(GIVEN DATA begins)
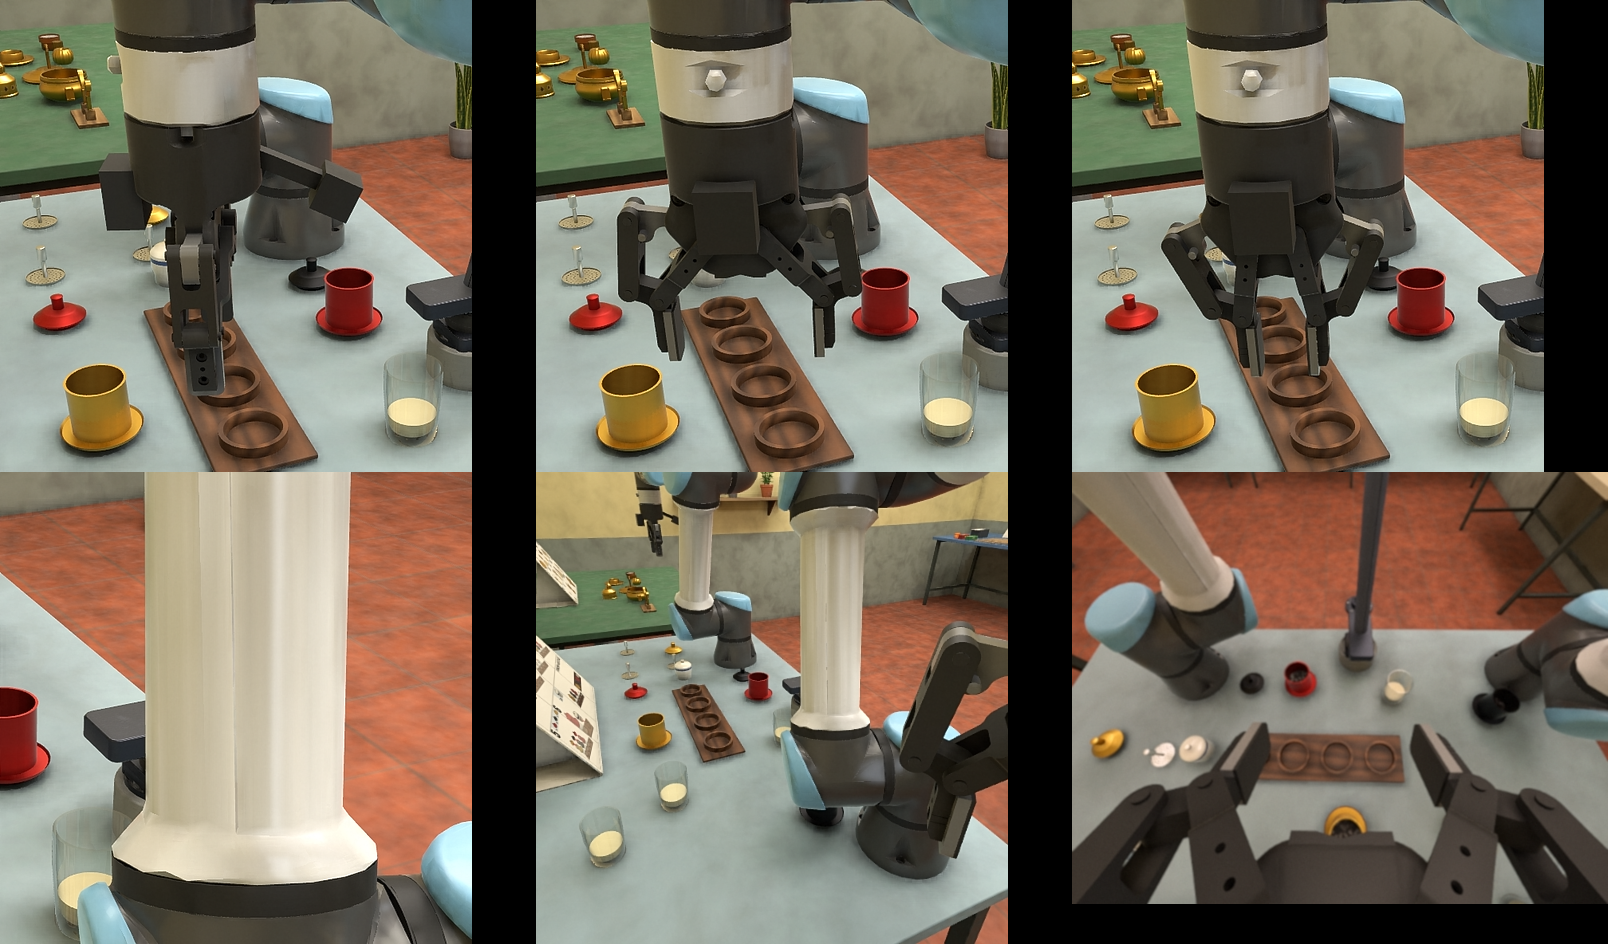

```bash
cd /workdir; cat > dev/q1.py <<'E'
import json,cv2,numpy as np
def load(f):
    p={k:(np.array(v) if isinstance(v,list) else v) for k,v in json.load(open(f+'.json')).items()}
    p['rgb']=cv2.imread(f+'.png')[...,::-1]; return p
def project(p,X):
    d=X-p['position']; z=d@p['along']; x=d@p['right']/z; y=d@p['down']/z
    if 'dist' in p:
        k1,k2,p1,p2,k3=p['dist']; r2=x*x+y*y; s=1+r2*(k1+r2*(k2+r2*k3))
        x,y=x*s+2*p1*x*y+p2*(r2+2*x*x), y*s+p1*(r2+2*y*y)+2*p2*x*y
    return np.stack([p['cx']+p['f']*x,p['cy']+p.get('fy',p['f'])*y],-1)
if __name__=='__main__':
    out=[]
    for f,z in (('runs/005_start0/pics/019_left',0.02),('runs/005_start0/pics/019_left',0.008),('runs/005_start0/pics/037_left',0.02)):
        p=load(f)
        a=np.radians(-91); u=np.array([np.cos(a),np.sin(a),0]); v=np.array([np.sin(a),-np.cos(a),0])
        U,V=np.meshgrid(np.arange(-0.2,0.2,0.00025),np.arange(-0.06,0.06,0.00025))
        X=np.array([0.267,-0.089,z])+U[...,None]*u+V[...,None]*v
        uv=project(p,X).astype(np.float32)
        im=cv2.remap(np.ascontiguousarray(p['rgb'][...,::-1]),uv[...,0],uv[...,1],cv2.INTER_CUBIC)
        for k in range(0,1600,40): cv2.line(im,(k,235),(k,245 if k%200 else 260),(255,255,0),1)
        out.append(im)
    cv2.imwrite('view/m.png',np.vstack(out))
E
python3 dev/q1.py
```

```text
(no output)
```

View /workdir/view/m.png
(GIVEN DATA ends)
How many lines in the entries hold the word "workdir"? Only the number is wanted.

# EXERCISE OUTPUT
2